The research, published online Aug. 26 in Nature Materials, could also pave the way for development of tissue-engineered hearts, says Robert Langer, the David H. Koch Institute Professor at MIT and a senior author of the paper.

“We are very excited about this study,” Langer says. “It brings us one step closer to someday creating a tissue-engineered heart, and it shows how novel nanomaterials can play a role in this field.”

Lead authors of the paper are Bozhi Tian, a former postdoc at MIT and Children’s Hospital; Jia Liu, a Harvard graduate student; and Tal Dvir, a former MIT postdoc. Other senior authors are Daniel Kohane, director of the Laboratory for Biomaterials and Drug Delivery at Children’s Hospital, and Charles Lieber, a Harvard professor of chemistry.

A 3-D system

Until now, the only cellular platforms that incorporated electronic sensors consisted of flat layers of cells grown on planar metal electrodes or transistors. Those two-dimensional systems do not accurately replicate natural tissue, so the research team set out to design a 3-D scaffold that could monitor electrical activity, allowing them to see how cells inside the structure would respond to specific drugs.

The researchers built their new scaffold out of epoxy, a nontoxic material that can take on a porous, 3-D structure. Silicon nanowires embedded in the scaffold carry electrical signals to and from cells grown within the structure.

“The scaffold is not just a mechanical support for cells, it contains multiple sensors. We seed cells into the scaffold and eventually it becomes a 3-D engineered tissue,” Tian says.

The team chose silicon nanowires for electronic sensors because they are small, stable, can be safely implanted into living tissue and are more electrically sensitive than metal electrodes. The nanowires, which range in diameter from 30 to 80 nanometers (about 1,000 times smaller than a human hair), can detect less than one-thousandth of a watt, which is the level of electricity that might be seen in a cell.

Monitoring cell behavior

In the Nature Materials study, the researchers used their scaffolds to grow cardiac, neural and muscle tissue.

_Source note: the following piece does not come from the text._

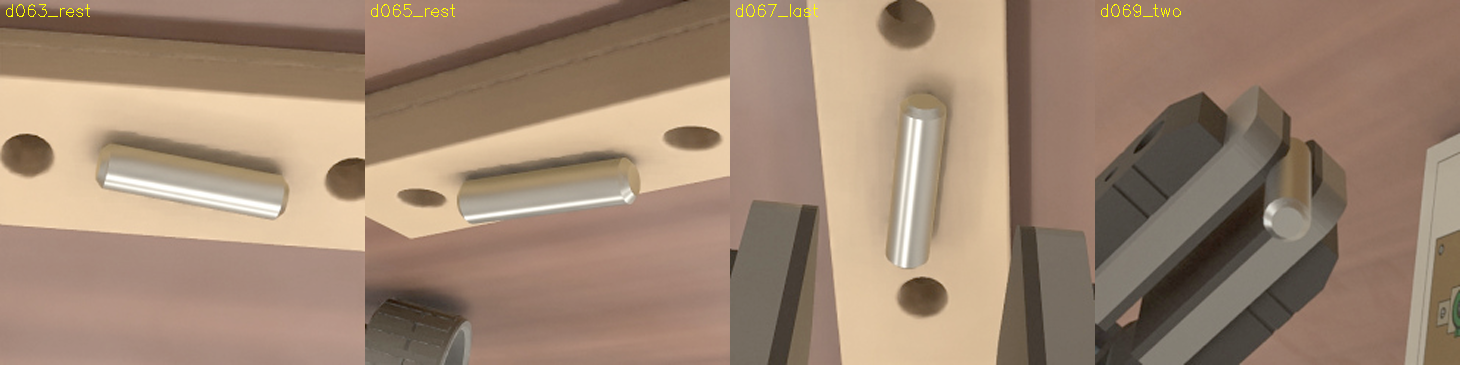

Using the engineered cardiac tissue, the researchers were able to monitor cells’ response to noradrenalin, a stimulant that typically increases heart rate.

Gordana Vunjak-Novakovic, a professor of biomedical engineering at Columbia University, says the work could help address a great need to engineer cells that respond to electrical stimuli, which may advance the treatment of cardiac and neurological disease.

“This is a beautiful example of how nanoelectronics can be combined with tissue engineering to monitor the behavior of cells,” says Vunjak-Novakovic, who was not part of the research team.

The team also grew blood vessels with embedded electronic sensors and showed that they could be used to measure pH changes within and outside the vessels. Such implantable devices could allow doctors to monitor inflammation or other biochemical events in patients who receive the implants. Ultimately, the researchers would like to engineer tissues that can not only sense an electrical or chemical event, but also respond to it appropriately — for example, by releasing a drug.

“It could be a closed feedback loop, much as our autonomic nervous system is,” Kohane says. “The nervous system senses changes in some part of the body and sends a message to the central nervous system, which then sends a message back to take corrective action.”

The team is now further studying the mechanical properties of the scaffolds and making plans to test them in animals.

The research was funded by the National Institutes of Health, the McKnight Foundation and Boston Children’s Hospital.